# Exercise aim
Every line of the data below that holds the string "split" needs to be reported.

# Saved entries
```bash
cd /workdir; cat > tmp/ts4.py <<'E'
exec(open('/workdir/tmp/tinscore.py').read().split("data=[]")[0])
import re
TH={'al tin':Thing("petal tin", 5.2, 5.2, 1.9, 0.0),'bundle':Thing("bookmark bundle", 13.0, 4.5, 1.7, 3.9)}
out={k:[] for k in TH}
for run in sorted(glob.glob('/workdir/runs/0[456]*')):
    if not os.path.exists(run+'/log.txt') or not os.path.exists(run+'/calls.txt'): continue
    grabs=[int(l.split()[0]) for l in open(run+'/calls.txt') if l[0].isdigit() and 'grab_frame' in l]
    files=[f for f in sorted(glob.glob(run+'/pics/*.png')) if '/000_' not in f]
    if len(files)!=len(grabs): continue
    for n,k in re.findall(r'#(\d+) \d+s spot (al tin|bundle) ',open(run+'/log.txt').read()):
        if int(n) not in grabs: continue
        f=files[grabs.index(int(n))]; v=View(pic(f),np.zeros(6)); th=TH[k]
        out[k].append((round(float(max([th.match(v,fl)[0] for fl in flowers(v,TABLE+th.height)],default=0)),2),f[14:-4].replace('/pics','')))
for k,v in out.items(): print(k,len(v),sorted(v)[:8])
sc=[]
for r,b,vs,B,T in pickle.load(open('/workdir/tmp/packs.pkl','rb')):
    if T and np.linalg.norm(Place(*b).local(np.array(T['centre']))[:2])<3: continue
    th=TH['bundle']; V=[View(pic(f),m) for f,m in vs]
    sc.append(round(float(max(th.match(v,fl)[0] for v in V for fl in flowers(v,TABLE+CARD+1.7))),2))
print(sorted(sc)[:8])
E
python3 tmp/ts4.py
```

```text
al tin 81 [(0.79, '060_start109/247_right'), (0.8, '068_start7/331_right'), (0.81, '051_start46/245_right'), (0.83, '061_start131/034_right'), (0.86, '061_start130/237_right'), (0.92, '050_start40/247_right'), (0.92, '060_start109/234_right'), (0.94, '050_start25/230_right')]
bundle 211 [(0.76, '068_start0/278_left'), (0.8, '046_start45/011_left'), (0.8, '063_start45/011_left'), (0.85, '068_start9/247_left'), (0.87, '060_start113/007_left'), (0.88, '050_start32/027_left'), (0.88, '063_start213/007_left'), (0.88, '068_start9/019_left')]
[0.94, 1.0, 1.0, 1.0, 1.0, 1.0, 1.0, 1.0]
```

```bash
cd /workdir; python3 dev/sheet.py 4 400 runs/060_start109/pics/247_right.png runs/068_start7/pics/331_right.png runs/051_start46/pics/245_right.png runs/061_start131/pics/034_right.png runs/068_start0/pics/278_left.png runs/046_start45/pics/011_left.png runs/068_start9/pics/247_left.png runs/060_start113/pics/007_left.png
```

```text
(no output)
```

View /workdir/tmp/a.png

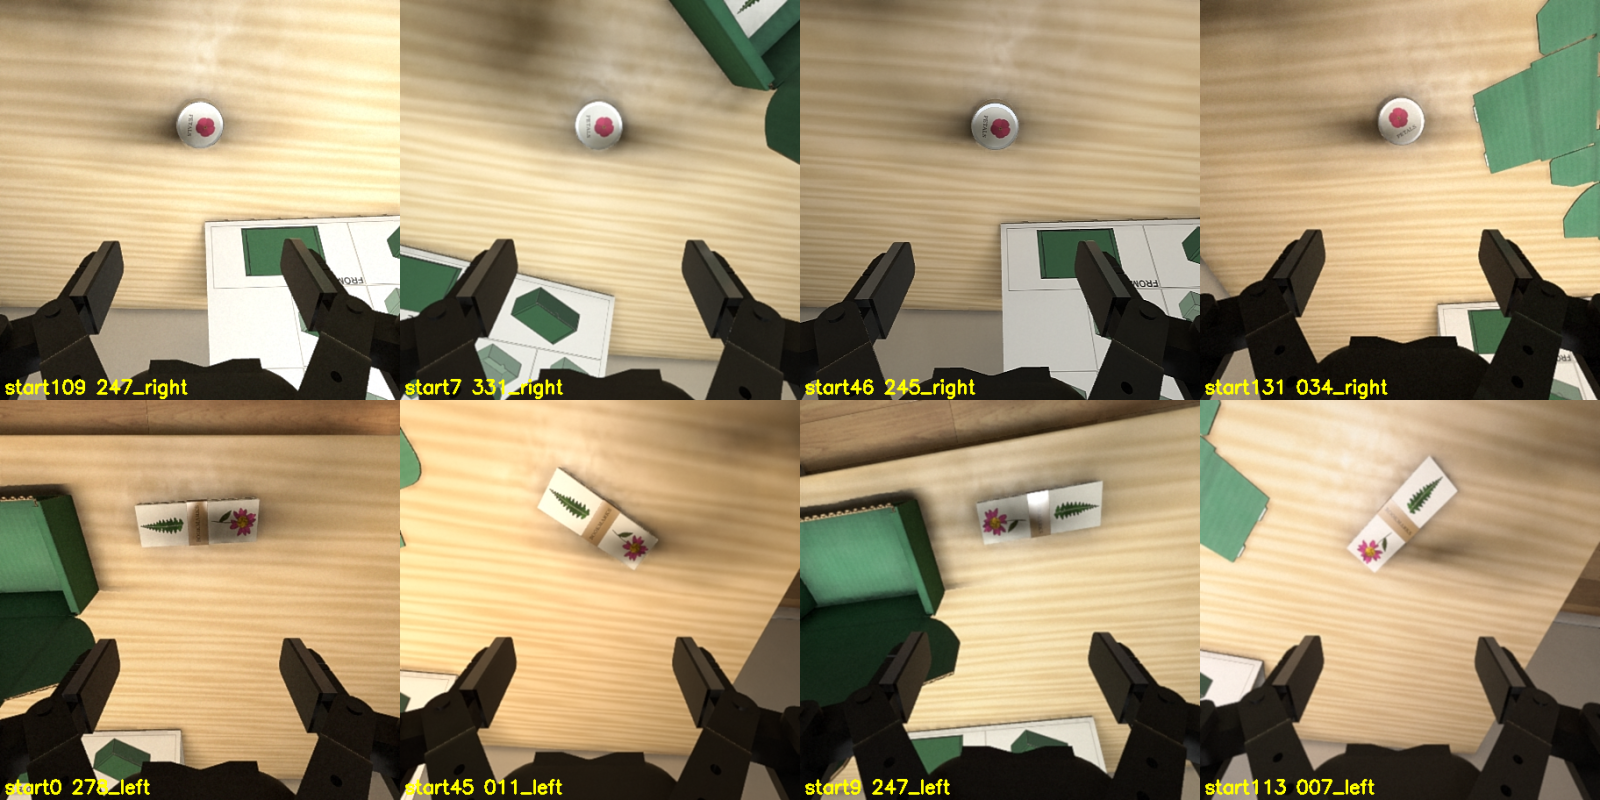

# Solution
exec(open('/workdir/tmp/tinscore.py').read().split("data=[]")[0])
    grabs=[int(l.split()[0]) for l in open(run+'/calls.txt') if l[0].isdigit() and 'grab_frame' in l]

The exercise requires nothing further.